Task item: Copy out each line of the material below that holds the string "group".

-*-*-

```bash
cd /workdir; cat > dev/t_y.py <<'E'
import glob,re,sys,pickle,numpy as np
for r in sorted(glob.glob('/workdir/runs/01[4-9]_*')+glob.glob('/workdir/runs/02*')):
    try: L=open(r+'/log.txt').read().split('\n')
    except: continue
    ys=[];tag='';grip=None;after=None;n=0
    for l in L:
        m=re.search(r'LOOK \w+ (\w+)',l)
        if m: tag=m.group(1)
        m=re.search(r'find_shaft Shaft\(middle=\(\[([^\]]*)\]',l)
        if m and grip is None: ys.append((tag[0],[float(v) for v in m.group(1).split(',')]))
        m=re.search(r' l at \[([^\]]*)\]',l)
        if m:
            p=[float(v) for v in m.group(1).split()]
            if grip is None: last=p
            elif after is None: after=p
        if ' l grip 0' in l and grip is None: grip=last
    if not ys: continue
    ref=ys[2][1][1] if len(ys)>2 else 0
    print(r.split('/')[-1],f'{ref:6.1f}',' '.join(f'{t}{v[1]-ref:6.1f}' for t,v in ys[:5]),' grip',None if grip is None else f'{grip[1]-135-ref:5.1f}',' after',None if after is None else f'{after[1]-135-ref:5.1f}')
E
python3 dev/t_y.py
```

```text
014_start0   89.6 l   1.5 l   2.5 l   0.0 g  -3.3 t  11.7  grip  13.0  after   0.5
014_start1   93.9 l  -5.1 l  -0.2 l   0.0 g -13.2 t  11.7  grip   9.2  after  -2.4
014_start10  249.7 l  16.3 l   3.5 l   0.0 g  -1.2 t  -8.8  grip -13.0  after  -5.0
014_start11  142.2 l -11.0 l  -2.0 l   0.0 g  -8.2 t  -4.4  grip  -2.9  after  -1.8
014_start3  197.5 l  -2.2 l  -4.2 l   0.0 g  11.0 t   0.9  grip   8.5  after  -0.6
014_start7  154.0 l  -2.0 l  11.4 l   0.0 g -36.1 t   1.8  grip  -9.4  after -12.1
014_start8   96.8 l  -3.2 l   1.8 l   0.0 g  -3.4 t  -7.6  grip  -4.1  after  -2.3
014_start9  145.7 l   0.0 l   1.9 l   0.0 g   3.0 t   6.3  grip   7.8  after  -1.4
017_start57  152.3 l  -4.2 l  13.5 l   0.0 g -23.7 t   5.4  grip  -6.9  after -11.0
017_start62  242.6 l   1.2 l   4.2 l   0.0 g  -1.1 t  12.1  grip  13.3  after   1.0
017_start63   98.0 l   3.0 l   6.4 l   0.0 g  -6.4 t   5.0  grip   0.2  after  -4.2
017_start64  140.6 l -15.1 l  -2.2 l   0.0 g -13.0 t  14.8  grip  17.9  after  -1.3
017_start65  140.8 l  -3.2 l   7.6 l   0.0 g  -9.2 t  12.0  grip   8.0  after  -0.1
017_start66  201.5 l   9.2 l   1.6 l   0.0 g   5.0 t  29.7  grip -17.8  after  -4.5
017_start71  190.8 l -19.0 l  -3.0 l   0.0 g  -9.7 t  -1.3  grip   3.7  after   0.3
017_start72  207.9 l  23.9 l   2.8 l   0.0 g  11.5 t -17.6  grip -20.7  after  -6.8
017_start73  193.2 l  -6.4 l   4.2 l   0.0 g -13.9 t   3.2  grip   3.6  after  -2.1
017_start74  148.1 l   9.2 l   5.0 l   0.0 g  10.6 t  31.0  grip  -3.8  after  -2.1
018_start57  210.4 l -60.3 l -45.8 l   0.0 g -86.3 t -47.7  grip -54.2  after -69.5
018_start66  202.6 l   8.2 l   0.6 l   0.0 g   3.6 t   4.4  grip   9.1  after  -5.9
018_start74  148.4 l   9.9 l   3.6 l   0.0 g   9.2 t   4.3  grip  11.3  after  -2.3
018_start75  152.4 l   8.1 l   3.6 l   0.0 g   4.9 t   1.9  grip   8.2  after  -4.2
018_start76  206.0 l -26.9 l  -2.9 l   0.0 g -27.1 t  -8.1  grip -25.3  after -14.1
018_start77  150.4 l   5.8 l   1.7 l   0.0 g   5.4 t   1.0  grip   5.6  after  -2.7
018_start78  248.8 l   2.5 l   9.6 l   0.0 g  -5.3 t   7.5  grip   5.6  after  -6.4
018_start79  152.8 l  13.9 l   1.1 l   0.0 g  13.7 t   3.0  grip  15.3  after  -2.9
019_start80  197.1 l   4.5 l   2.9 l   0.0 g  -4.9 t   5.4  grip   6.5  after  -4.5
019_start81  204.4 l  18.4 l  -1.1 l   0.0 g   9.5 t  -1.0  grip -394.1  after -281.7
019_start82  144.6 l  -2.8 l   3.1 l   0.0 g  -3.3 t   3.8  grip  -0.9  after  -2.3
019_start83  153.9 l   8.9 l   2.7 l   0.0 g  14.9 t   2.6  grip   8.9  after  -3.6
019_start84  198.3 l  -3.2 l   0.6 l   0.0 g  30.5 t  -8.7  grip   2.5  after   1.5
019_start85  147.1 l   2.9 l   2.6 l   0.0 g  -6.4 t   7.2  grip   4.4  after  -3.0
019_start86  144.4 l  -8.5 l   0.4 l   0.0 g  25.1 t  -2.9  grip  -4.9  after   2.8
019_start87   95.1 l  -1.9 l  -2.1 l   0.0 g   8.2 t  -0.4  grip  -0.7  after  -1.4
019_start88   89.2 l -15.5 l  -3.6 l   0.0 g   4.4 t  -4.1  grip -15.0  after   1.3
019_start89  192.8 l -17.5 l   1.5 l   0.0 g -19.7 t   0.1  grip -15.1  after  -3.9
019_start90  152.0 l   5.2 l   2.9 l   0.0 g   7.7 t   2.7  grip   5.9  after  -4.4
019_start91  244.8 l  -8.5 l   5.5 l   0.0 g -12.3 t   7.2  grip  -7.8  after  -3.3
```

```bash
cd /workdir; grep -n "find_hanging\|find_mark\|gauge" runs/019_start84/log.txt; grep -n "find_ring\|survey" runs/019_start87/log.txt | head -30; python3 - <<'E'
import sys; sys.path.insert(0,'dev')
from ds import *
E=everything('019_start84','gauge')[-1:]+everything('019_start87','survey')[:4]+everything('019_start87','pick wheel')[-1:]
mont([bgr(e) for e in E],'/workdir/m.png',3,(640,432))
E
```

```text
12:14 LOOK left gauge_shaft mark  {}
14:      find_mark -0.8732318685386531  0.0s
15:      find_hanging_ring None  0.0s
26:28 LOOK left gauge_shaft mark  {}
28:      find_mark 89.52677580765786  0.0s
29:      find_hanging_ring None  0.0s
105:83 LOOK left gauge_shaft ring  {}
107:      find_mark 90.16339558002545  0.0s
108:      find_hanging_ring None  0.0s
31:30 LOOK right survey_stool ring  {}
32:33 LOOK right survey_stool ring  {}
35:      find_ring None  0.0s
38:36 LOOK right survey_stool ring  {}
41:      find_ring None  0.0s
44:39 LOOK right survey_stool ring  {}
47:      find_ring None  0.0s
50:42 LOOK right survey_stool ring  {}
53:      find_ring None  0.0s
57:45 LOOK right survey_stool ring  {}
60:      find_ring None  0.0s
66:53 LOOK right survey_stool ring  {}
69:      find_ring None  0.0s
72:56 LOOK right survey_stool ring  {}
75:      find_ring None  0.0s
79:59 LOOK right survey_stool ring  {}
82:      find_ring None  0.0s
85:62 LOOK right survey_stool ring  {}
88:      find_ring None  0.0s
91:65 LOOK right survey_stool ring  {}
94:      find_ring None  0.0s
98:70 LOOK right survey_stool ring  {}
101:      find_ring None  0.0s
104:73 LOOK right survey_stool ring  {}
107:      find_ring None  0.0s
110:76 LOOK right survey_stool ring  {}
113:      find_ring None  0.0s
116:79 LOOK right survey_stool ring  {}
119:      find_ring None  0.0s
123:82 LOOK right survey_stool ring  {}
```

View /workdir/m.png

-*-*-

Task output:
        if m: tag=m.group(1)
        if m and grip is None: ys.append((tag[0],[float(v) for v in m.group(1).split(',')]))
            p=[float(v) for v in m.group(1).split()]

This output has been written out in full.